Susan Forbes Hanson – Sergeant William Williams (1652-1743) & Sarah Williams (1656-1748)
Born in 1652, Sergeant William Williams’ name first appears in a document of 1689 listing him as a member of a committee selected to choose the 4 houses to be fortified in case of Indian attack. While the 3-year long King Philips War had ended in 1678, a sense of unease and danger remained among the settlers of the New England colonies. Indeed, town history has a story of William shooting an Indian (most likely a member of the local Podunk tribe) for stealing hard cider.
The committee members being among the elite of the original settler families indicates how far the Williams family had advanced despite its origins in indenture. In addition, William was on the very important committee that in 1704 invited Rev. Samuel Woodbridge, also the subject of a podcast, to become the first minister on the town’s first Meeting House. Unquestionably, the Williams family was by then firmly established as part of the local gentry.
This can be viewed as a remarkable achievement when one considers that as children of freed indentured servants they were just one generation removed from a system only one step above actual slavery.
The idea of indentured servitude was born of a need for cheap labor.
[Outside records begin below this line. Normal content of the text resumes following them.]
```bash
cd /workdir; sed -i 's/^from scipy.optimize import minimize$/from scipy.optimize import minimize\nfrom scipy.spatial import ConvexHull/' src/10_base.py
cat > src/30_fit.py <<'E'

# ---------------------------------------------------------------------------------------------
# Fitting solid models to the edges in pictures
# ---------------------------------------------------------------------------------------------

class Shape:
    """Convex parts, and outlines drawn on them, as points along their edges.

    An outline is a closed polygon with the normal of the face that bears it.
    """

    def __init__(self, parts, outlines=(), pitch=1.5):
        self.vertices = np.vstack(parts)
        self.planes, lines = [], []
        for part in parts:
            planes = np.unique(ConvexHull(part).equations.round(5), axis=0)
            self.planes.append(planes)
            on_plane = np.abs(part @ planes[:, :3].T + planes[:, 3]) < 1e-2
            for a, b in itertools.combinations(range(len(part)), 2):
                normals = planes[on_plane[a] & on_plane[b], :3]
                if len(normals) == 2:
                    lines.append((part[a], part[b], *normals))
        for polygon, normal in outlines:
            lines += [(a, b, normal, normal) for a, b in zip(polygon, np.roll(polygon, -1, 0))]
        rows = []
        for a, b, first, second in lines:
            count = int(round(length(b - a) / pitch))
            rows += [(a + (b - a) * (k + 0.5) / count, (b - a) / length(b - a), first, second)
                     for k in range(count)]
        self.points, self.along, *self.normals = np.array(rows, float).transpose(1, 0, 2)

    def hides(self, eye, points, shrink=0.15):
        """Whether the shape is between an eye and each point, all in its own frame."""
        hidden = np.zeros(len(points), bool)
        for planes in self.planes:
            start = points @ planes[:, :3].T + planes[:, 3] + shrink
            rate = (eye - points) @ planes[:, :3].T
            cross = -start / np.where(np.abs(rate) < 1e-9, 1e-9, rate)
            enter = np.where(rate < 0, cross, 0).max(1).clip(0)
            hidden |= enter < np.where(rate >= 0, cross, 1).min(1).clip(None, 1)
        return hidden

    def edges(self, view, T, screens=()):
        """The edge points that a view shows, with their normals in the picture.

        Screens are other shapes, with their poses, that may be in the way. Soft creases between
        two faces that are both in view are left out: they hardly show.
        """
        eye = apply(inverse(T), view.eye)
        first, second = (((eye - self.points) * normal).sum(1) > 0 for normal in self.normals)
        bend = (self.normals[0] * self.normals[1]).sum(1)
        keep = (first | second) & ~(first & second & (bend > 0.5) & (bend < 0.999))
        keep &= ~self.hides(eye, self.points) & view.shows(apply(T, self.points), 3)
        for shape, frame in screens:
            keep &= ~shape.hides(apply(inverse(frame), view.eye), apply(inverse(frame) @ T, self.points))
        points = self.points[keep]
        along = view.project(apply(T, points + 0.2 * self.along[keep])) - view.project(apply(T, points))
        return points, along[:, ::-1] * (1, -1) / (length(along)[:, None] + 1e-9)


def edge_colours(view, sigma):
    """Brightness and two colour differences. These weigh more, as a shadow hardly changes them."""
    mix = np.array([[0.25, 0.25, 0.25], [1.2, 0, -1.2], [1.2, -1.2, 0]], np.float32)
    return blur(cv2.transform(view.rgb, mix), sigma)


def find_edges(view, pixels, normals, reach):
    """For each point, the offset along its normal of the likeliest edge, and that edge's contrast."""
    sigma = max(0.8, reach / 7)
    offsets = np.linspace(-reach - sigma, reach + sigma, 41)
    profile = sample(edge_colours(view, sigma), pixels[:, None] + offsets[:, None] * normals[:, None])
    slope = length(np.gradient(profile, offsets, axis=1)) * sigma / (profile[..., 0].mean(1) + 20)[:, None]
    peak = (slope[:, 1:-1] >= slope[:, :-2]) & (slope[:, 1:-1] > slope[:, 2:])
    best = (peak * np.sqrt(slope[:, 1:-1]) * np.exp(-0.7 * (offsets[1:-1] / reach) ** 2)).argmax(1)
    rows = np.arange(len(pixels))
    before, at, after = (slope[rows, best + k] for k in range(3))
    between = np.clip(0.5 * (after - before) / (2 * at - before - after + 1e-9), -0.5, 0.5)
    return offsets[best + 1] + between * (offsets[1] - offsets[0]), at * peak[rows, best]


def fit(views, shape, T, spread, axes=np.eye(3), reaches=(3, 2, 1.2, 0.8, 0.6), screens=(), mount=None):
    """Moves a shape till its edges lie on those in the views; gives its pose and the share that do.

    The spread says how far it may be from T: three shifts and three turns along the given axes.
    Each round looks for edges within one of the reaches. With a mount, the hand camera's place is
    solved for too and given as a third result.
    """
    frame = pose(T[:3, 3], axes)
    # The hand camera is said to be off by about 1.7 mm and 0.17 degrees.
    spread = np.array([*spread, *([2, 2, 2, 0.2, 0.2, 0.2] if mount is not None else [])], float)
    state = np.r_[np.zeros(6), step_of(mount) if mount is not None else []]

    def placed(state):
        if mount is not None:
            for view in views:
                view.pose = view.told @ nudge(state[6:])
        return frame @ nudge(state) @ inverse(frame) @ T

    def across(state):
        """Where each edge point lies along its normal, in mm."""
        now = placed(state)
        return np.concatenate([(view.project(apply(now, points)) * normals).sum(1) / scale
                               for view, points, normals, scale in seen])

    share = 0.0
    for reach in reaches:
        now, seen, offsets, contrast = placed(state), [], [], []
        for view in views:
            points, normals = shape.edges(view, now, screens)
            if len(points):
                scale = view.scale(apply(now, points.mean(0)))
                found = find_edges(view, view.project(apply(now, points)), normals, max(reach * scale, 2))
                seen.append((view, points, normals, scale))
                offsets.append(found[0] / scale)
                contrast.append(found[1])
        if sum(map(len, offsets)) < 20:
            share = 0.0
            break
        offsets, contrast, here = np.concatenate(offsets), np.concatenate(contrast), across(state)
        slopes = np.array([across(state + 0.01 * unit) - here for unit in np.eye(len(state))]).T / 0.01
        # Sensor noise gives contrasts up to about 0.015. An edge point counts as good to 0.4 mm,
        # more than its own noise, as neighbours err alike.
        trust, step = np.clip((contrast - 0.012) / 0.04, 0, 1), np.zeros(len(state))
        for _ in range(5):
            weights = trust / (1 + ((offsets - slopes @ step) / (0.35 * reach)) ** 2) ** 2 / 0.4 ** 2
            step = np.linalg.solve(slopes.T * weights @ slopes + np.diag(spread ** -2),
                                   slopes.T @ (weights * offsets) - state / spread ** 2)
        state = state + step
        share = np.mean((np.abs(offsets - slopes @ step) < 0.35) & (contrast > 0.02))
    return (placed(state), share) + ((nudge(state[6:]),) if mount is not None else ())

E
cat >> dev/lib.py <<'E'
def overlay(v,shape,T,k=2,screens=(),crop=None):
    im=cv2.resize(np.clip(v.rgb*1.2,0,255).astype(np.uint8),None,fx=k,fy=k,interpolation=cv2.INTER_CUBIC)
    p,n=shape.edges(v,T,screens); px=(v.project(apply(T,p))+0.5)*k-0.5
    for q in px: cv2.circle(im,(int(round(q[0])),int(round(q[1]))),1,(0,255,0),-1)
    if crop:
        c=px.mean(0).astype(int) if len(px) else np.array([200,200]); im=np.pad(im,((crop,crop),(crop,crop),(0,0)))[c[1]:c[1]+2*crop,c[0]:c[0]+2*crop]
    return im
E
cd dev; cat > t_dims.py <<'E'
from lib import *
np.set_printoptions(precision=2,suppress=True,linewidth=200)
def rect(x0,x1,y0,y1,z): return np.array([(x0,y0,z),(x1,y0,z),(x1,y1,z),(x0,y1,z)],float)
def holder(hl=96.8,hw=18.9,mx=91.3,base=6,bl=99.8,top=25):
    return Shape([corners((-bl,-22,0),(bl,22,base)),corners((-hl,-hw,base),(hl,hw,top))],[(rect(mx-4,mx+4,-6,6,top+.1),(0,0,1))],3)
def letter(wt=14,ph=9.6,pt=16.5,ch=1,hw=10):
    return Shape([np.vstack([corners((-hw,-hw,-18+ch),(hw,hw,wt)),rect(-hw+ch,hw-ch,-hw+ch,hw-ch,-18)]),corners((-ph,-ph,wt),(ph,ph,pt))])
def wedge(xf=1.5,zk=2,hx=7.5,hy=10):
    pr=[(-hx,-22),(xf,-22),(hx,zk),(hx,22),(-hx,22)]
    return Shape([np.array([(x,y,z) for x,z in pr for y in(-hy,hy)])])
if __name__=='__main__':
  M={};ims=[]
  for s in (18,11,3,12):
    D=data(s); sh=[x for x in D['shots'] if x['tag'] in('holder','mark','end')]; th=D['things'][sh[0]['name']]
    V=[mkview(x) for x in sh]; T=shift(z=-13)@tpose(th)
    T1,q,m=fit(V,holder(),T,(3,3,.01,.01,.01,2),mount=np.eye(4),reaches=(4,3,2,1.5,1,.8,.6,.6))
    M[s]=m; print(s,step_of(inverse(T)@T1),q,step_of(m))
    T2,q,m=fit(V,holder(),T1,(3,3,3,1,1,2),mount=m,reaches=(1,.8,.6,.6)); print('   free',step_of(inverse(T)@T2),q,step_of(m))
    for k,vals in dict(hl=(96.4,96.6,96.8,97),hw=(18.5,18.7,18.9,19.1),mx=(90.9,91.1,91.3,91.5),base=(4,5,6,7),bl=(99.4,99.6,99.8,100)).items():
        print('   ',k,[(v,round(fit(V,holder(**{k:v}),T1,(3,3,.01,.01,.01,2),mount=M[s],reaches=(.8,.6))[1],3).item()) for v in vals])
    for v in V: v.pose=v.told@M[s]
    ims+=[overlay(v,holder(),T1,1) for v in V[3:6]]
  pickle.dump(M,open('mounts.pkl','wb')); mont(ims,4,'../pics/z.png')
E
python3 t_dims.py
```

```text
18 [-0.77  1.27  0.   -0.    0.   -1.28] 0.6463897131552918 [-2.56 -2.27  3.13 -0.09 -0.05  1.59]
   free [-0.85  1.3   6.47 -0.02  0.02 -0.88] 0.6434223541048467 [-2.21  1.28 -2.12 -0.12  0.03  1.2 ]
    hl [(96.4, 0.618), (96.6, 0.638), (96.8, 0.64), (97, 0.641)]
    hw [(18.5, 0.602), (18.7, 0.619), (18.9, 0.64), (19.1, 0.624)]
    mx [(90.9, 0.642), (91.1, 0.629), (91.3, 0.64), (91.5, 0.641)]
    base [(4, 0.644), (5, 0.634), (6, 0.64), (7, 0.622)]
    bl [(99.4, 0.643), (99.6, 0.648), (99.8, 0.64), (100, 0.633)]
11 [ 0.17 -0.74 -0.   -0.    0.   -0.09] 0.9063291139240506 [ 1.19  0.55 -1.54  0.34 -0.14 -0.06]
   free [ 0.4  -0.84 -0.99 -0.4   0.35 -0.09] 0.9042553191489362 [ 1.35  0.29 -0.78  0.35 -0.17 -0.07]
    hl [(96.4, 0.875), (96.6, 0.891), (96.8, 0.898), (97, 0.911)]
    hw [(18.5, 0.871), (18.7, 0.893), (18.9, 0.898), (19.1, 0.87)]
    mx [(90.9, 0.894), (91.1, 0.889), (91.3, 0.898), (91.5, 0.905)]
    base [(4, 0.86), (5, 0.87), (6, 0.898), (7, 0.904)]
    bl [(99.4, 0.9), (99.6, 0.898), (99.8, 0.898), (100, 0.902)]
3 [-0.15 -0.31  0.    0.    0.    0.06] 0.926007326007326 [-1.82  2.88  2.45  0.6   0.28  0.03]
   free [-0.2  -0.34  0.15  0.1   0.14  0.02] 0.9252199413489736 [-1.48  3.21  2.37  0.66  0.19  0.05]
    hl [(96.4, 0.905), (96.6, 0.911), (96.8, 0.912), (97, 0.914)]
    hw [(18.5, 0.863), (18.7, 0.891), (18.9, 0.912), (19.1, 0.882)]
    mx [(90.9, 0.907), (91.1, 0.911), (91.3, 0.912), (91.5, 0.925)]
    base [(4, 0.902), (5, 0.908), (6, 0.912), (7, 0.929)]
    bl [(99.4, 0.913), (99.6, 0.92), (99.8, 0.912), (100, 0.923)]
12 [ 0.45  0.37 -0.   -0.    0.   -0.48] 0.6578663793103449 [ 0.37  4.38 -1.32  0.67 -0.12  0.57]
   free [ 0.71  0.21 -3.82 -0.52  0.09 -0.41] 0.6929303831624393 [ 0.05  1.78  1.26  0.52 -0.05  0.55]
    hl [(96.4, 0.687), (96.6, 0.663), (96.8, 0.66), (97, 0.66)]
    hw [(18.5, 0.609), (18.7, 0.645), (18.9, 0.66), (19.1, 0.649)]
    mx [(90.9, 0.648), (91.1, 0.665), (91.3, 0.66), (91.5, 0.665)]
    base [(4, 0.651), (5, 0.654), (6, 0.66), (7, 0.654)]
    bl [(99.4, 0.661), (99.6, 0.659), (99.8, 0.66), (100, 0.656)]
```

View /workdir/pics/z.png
In the middle 1600s the Virginia Company developed the system became vital to the growing colonial economy. By the early 1700s, 1/2 to 2/3 of the immigrants to the American colonies arrived as indentured servants.
At the time, the economy of England and Europe was in a depressed state resulting in many out-of-work skilled and unskilled laborers in need of finding a place with better prospects and who could not afford the expensive passage to a new land.
Usually a man, woman or even child would sign a contract with a sea captain in payment for passage to the colonies. On arrival the captain would in turn sell the contract to someone in need of labor. In the Connecticut River Valley, this was often for the tobacco farms.
Typically indenture was for a period of 4 or 7 years of labor in exchange for the cost of the passage, room, board, lodging, and so-called freedom dues.
While these servants had some protected rights, their lives were not easy, with punishment meted out at the discretion of the owner of their contract, and the period of indenture would be extended if they tried to run away, or, in the case of a female, got pregnant. They often slept in the barns or in uninsulated house attics – in spaces often shared with the slaves. Food was rarely more that meager porridge.
Indenture was not slavery in the sense that the owner of the contract owned the labor, not the body, of the indentured servant. But, sadly, often where there was indenture, slavery, a cheaper system, would soon follow.
Those who survived the work, and weren’t cheated out of it, received a so-called freedom package of around 25 acres of land, a year’s worth of corn, a cow, and new clothes. With only those minimal basics with which to start, a very few, such as with the Williams family, were actually able to achieve a secure place in colonial society.
Other than the dates on her tombstone, we know knowing about Sarah. Nonetheless, she and William lived remarkably long lives: he dying in 1743 at the age of 91 and Sarah in 1748 at the age of 92. They left behind a large, important, multi-generational family to mourn them.